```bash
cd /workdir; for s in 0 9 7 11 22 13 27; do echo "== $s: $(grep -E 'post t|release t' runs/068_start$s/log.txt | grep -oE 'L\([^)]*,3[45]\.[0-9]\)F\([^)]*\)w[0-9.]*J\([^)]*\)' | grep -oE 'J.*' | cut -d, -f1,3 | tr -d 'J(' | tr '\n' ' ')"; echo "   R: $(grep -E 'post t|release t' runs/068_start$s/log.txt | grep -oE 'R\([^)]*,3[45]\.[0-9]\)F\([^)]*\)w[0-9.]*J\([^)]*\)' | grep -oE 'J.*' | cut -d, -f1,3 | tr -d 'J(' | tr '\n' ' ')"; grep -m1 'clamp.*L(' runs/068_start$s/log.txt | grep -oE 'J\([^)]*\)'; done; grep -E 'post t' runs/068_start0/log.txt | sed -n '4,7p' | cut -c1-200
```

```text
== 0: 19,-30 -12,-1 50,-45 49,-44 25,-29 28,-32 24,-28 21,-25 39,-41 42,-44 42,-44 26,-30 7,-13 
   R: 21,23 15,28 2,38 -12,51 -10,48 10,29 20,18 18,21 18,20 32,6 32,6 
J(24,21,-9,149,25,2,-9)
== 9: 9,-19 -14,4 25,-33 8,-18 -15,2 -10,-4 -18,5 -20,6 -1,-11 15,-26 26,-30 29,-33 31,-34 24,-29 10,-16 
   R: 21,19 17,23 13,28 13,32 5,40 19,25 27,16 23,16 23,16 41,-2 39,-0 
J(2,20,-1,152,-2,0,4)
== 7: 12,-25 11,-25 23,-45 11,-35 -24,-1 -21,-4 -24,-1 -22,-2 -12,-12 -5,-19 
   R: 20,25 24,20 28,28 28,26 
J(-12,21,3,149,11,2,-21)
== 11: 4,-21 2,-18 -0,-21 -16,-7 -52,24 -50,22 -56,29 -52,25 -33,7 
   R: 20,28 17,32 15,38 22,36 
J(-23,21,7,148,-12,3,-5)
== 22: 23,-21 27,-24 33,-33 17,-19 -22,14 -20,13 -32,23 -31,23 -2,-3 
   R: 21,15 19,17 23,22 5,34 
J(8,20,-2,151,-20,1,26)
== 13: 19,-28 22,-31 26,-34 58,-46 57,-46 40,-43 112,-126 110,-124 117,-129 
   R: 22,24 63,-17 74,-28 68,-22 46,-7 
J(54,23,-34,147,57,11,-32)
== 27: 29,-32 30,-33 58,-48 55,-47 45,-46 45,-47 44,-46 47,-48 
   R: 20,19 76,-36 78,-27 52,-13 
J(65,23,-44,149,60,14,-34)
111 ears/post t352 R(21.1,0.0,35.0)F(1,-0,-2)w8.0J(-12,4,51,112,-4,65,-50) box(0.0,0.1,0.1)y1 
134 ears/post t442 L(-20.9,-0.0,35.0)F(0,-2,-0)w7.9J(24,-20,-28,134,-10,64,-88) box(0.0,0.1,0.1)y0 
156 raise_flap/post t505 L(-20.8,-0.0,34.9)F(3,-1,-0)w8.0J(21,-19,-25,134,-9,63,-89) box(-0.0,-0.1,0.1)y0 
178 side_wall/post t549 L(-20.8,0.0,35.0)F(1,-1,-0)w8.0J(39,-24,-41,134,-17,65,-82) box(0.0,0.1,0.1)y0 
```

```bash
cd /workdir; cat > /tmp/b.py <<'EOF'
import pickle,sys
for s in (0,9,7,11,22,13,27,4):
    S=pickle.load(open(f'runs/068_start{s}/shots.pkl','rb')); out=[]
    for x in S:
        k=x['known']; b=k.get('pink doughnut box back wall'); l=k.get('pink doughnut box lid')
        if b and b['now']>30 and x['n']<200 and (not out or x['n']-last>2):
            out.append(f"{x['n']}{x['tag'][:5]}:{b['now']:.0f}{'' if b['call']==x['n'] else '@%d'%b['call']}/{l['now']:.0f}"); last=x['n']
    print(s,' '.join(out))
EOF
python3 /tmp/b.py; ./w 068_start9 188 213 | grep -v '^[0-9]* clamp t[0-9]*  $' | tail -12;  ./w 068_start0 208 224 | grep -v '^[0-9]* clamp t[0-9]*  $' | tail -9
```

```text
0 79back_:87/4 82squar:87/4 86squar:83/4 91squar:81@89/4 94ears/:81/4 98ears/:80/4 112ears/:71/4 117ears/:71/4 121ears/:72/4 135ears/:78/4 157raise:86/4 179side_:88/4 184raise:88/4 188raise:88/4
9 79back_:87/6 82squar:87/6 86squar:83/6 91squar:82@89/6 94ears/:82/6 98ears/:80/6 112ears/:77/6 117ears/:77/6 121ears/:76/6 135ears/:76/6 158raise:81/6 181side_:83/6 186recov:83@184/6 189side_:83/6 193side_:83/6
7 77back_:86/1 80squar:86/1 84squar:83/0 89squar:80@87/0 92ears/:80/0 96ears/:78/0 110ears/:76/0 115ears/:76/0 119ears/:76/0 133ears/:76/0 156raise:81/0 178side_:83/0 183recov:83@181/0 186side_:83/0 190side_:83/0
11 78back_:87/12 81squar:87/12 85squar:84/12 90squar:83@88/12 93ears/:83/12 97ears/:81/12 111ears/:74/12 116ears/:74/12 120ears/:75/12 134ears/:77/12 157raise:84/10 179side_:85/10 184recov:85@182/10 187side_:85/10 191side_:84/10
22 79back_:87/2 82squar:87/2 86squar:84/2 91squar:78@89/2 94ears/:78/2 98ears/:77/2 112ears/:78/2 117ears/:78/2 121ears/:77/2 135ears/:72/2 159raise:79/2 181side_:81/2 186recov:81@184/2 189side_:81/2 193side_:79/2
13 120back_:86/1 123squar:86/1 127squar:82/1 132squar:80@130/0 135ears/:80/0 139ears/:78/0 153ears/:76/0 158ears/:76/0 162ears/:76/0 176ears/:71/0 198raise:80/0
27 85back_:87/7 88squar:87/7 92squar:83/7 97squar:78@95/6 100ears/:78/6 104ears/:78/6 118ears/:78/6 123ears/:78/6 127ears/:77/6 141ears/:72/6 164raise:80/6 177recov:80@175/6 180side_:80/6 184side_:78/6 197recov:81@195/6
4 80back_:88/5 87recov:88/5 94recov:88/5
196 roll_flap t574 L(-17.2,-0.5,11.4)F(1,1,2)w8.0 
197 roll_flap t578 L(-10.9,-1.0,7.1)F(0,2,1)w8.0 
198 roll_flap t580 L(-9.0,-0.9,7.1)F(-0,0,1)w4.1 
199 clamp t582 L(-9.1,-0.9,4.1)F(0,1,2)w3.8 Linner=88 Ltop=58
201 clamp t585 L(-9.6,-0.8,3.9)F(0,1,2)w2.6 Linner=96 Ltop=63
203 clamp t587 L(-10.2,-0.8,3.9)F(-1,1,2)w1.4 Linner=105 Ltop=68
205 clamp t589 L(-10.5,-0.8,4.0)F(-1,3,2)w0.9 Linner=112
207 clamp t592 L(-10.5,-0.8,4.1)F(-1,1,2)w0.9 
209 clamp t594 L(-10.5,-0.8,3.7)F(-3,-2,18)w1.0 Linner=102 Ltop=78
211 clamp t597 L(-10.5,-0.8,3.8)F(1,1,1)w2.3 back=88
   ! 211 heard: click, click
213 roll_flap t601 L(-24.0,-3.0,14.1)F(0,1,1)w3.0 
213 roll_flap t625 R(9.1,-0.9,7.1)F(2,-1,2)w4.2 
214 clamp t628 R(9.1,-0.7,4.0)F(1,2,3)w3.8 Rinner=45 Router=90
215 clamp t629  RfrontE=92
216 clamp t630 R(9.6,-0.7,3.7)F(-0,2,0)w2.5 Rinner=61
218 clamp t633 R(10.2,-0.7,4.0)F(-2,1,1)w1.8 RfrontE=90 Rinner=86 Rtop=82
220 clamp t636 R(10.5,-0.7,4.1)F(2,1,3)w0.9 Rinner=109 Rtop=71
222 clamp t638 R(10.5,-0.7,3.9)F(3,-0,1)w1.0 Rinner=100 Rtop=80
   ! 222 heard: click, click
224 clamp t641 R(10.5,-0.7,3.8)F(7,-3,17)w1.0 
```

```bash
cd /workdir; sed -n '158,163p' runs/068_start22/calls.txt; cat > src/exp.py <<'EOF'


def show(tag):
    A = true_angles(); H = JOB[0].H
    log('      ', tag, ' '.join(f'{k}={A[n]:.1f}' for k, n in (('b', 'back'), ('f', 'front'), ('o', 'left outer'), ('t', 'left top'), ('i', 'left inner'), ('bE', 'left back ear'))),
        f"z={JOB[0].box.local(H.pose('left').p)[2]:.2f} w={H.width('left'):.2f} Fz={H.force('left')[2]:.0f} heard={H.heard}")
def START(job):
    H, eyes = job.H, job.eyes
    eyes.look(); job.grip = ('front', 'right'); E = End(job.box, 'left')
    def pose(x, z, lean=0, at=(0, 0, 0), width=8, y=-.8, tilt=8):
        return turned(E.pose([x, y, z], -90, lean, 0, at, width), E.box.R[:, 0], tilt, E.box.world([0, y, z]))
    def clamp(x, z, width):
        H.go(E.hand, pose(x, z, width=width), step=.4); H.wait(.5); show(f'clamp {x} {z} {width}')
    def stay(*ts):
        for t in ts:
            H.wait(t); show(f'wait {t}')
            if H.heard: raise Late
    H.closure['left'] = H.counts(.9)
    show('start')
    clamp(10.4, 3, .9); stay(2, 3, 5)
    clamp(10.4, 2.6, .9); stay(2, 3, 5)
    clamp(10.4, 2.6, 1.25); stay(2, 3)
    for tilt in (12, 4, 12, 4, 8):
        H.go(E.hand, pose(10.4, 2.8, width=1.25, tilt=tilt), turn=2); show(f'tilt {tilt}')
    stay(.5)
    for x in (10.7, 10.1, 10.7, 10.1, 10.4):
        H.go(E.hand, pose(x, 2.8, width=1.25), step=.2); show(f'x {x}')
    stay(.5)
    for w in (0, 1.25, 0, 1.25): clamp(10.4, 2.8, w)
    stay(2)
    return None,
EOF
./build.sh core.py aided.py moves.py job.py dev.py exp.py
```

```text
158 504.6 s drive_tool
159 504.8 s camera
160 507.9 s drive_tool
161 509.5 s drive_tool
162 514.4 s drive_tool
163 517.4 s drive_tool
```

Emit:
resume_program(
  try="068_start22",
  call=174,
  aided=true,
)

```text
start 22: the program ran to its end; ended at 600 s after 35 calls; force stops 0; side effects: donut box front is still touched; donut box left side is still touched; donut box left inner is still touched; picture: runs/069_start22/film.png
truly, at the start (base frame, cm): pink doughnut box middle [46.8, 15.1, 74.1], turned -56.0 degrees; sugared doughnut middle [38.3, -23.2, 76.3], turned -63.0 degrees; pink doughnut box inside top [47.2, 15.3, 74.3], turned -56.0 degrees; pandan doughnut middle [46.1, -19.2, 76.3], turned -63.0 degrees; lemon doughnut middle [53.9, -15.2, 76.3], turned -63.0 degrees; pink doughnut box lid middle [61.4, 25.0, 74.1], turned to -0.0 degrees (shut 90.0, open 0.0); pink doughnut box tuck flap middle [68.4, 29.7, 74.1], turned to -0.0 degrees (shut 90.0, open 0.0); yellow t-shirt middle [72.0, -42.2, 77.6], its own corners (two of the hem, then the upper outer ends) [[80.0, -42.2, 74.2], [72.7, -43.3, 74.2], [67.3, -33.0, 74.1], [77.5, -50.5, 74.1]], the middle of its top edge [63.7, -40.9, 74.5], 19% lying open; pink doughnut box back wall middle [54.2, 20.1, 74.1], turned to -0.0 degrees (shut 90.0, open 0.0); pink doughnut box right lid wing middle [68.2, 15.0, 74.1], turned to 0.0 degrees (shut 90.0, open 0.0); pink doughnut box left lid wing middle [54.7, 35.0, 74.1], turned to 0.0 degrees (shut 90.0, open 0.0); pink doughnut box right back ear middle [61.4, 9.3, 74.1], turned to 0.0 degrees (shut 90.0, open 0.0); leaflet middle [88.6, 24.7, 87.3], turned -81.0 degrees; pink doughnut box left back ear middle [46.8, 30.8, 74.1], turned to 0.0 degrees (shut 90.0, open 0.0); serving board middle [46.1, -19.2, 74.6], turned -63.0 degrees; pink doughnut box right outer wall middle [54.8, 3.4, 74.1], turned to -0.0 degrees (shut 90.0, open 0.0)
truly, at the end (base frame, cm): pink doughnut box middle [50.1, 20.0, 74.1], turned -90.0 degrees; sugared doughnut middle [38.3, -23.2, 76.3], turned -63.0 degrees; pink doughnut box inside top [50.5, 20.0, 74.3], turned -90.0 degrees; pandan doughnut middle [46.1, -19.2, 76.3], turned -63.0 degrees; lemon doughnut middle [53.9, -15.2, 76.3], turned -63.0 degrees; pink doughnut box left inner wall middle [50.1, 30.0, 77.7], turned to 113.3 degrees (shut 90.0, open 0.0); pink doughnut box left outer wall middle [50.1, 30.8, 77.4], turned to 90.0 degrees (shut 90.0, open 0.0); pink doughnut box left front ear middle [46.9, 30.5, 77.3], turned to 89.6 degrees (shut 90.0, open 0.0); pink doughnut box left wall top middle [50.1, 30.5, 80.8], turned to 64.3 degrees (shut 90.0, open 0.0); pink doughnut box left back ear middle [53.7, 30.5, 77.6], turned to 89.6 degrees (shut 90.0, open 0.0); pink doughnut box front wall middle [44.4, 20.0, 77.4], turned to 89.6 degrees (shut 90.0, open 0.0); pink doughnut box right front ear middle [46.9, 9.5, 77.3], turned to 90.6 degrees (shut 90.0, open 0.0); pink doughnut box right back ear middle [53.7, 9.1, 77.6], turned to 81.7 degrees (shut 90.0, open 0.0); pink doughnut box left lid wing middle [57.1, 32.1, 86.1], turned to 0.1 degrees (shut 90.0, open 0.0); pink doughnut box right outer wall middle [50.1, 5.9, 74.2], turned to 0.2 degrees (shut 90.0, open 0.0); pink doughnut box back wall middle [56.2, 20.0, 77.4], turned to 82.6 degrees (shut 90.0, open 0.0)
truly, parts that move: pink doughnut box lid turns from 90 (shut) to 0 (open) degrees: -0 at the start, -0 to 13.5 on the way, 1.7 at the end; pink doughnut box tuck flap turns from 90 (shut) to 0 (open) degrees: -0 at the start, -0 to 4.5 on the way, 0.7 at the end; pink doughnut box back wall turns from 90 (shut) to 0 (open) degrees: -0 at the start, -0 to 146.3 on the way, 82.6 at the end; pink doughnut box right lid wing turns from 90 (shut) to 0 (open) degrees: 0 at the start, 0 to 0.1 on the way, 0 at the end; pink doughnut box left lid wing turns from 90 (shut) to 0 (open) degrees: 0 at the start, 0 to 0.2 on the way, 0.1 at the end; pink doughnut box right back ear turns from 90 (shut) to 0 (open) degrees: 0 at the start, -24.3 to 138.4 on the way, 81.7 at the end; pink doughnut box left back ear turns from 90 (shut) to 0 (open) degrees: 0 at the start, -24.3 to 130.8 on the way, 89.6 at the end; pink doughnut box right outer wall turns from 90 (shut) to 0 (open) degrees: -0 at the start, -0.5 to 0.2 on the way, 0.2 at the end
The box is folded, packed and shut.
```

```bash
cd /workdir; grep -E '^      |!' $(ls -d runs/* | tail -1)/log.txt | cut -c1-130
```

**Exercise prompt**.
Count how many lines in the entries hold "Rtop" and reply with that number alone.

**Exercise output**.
3